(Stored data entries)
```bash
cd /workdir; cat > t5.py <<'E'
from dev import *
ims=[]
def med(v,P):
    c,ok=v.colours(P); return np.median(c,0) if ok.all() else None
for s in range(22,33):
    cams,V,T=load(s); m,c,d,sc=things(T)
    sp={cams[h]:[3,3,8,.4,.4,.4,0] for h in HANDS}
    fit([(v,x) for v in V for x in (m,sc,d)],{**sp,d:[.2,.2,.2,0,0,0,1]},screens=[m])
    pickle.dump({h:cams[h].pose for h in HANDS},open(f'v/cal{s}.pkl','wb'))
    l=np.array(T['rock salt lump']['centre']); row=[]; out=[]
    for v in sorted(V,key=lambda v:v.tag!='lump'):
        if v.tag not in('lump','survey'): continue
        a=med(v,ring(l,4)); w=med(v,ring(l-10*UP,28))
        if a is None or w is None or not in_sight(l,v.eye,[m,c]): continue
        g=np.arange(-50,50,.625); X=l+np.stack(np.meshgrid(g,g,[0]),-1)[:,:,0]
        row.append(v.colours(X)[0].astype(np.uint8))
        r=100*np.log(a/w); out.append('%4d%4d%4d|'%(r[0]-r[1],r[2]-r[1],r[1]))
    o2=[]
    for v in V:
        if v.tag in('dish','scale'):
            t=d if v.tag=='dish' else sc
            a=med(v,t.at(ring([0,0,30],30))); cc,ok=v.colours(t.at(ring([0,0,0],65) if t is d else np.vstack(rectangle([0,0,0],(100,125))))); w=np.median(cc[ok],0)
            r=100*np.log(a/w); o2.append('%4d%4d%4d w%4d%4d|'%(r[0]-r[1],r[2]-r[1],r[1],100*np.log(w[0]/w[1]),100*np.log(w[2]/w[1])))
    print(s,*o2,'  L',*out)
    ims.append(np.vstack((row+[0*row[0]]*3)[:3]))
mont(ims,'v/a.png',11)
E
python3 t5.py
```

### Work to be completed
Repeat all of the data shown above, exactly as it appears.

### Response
```bash
cd /workdir; cat > t5.py <<'E'
from dev import *
ims=[]
def med(v,P):
    c,ok=v.colours(P); return np.median(c,0) if ok.all() else None
for s in range(22,33):
    cams,V,T=load(s); m,c,d,sc=things(T)
    sp={cams[h]:[3,3,8,.4,.4,.4,0] for h in HANDS}
    fit([(v,x) for v in V for x in (m,sc,d)],{**sp,d:[.2,.2,.2,0,0,0,1]},screens=[m])
    pickle.dump({h:cams[h].pose for h in HANDS},open(f'v/cal{s}.pkl','wb'))
    l=np.array(T['rock salt lump']['centre']); row=[]; out=[]
    for v in sorted(V,key=lambda v:v.tag!='lump'):
        if v.tag not in('lump','survey'): continue
        a=med(v,ring(l,4)); w=med(v,ring(l-10*UP,28))
        if a is None or w is None or not in_sight(l,v.eye,[m,c]): continue
        g=np.arange(-50,50,.625); X=l+np.stack(np.meshgrid(g,g,[0]),-1)[:,:,0]
        row.append(v.colours(X)[0].astype(np.uint8))
        r=100*np.log(a/w); out.append('%4d%4d%4d|'%(r[0]-r[1],r[2]-r[1],r[1]))
    o2=[]
    for v in V:
        if v.tag in('dish','scale'):
            t=d if v.tag=='dish' else sc
            a=med(v,t.at(ring([0,0,30],30))); cc,ok=v.colours(t.at(ring([0,0,0],65) if t is d else np.vstack(rectangle([0,0,0],(100,125))))); w=np.median(cc[ok],0)
            r=100*np.log(a/w); o2.append('%4d%4d%4d w%4d%4d|'%(r[0]-r[1],r[2]-r[1],r[1],100*np.log(w[0]/w[1]),100*np.log(w[2]/w[1])))
    print(s,*o2,'  L',*out)
    ims.append(np.vstack((row+[0*row[0]]*3)[:3]))
mont(ims,'v/a.png',11)
E
python3 t5.py
```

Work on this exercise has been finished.